Luis Ramón Calzadilla Fierro (Los Palos, Mayabeque, 1947) se gradúa de Medicina en 1969. Es especialista de Primer y Segundo Grado en Psiquiatría. Fue profesor en el Hospital Psiquiátrico de La Habana y su vicedirector, así como exsecretario de la Sociedad Cubana de Psiquiatría y miembro titular y de honor de la misma. También es Doctor en Ciencia, Profesor Titular Consultante de la Universidad Médica de La Habana, conferencista y participante en proyectos de colaboración en universidades e instituciones de Canadá, Francia, Hungría, España y Argentina.
Mi gratitud a las innumerables personas, organismos e instituciones que me ayudaron, especialmente a Julio Lledín, primo del Caballero, y Silvia Rodríguez, trabajadora social del Hospital Psiquiátrico de La Habana, ambos fallecidos.
Al profesor de la universidad de Extremadura, Adrián Llerena Ruiz, colega y amigo, sin cuyo apoyo no hubiera sido posible la publicación de la primera edición de este libro en España.
Al señor Juan María Vázquez, expresidente de la Diputación de Badajoz.
Hace muchos meses, junio del año 2015, volví al «lugar de los hechos», la Basílica de San Francisco de Asís en La Habana, junto a mi querido amigo Luis R. Calzadilla; en el interior esperaba una joven promesa china del piano; qué contento hubiera estado San Francisco si hubiera visto su desnudez, su alma reflejada en esas armonías que se desgranaban por aquellas jóvenes manos orientales que, acariciando el piano, transformaban el ruido en orden.
A nuestra llegada, un nutrido grupo de turistas se turnaban para hacerse fotos con la escultura del Caballero de París, mientras el guía solícito aumentaba la fábula comentándoles historias de aquel hombre de pelo y barba largos y ensortijados, con esa gracia, esa precisión histórica, y el encanto ilustrado que solo puede tener un habanero, que hacían borbotear las fantasías en los ojos de los grupos de jóvenes que ansiosos inmortalizaban en todos los ángulos y posturas posibles la figura de bronce junto a las suyas de carne y hueso. Seducido en sus fantasías, el Caballero viajaba de nuevo en sus cámaras quién sabe adónde, para esparcir poemas que combatirían el prosaísmo de la vida cotidiana, cual flautista de Hamelín.
Hay veces que la verdad supera a la fantasía, la vida misma nos sorprende llevándonos más allá de la imaginación. En ese afán por hacer competir realidad y fantasía inquirí al guía si sabía que años atrás, cuando él aún estaba en la secundaria básica, nadie conocía del Caballero, sepultado por la abundante historia de la mayor de Las Antillas, y solo el esfuerzo visionario de la Oficina del Historiador estaba arrancando sombras para poner luz a los misterios transformados en textos, para así convertir los tonos grises en colores e invadir con una nueva marea, desde San Francisco, a la Plaza de la Catedral.
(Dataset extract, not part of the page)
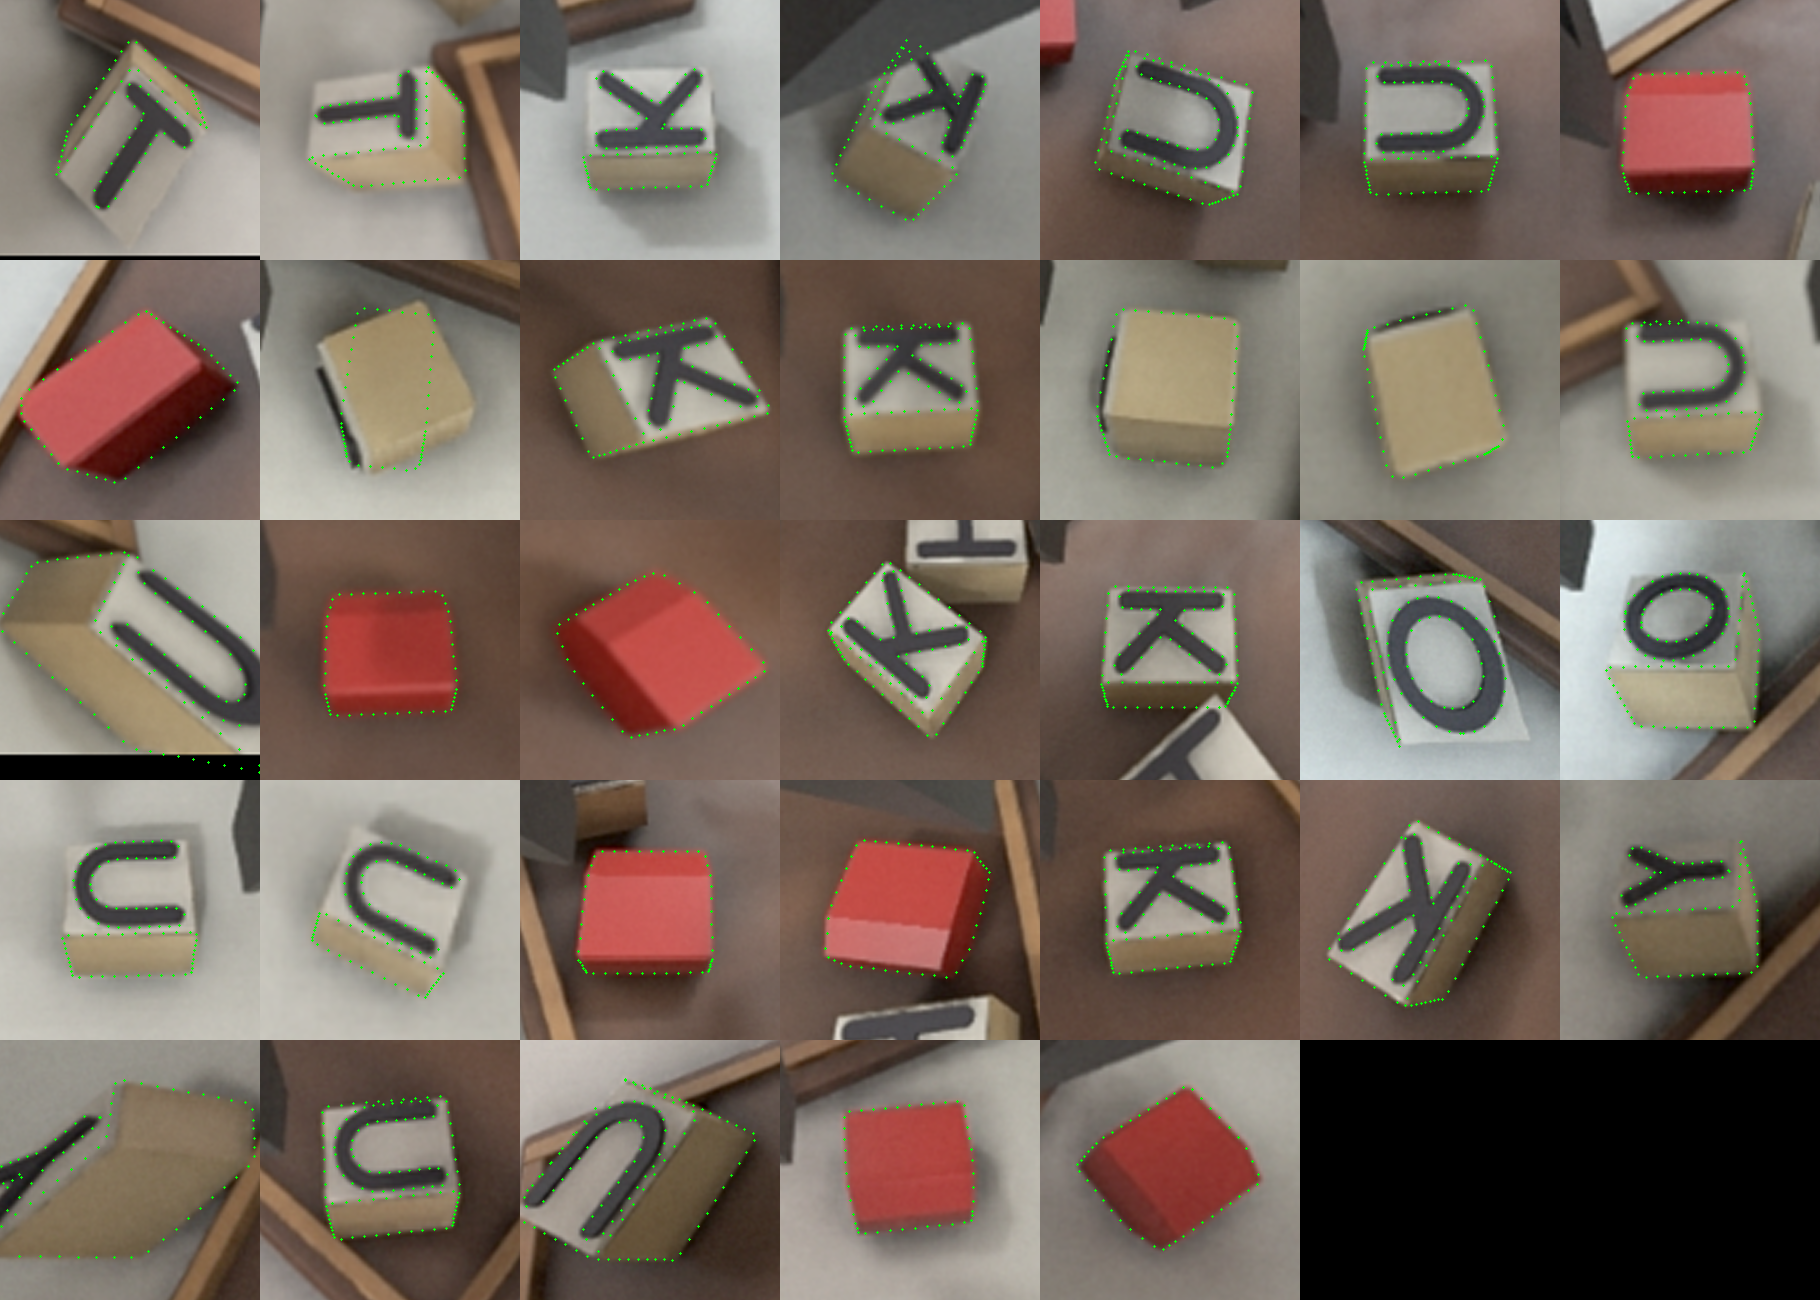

Le pregunté al joven narrador de historias si conocía a la persona que pacientemente, año tras año, había recopilado datos para transformar el misterio en luz, y que había atendido como galeno al Caballero en su último tiempo en esta tierra. Mi interlocutor se sorprendió (solemos asumir el tiempo presente como infinito, y para el guía, el Caballero había estado allí siempre, y probablemente desde la relatividad del tiempo con el que cada uno acota la realidad, no podía ser más cierto). Ofrecí presentarles al autor de la obra que había rescatado al Caballero del destierro y el olvido, al habanero de nacimiento, humilde de condición, con un corazón que no le cabe en el cuerpo; a mi querido amigo y ahora colega, el profesor, doctor Luis Calzadilla, quien rebosa inteligencia, clarividencia, y sobre todo bonhomía. Como impenitente rescatador, había coleccionado todos los detalles y junto a su experiencia directa había construido un manuscrito en trozos de papel de diverso orden, que constituían el primer manuscrito de Yo Soy el Caballero de París (ahora en su segunda edición). Les expliqué que enterado el historiador de la ciudad, Eusebio Leal Spengler, de la existencia de los documentos elaborados por el doctor Calzadilla, activó toda su energía, rescató restos de materiales y los depositó en la Basílica, seguro de que el Santo de Asís no podría estar más de acurdo en que este humilde personaje reposara en la otrora tierra para hijos hidalgos. La memoria rescatada junto a sus huesos hizo renacer, cual Ave Fénix, en la escultura con la que se fotografiaban, el regreso del Caballero de París a las calles de La Habana. Así de caprichosos son el tiempo, y la biología. En este siglo xxi volvía a nacer el Caballero, teniendo como progenitores a dos de los mejores personajes de los muchos posibles en la historia reciente de Cuba. Pueden imaginarse la perplejidad de turistas, acompañantes, merodeadores y del propio guía. Miraron sorprendidos, incrédulos y pidiendo que me apartara para facilitar el ángulo preciso al selfie de aquella visitante de ojos rasgados que hacía volar la imaginación, probablemente, a los territorios del
sol naciente. Feliz de poder sorprender a quien presume de
haber toreado en casi todas las plazas de la vida, esperé mi turno, y cumpliendo el ritual de cada año, el Caballero López, el doctor Calzadilla y el autor de este prólogo volvieron a encontrarse antes de volver a verse en los territorios de Colón, gobernados por otras autoridades.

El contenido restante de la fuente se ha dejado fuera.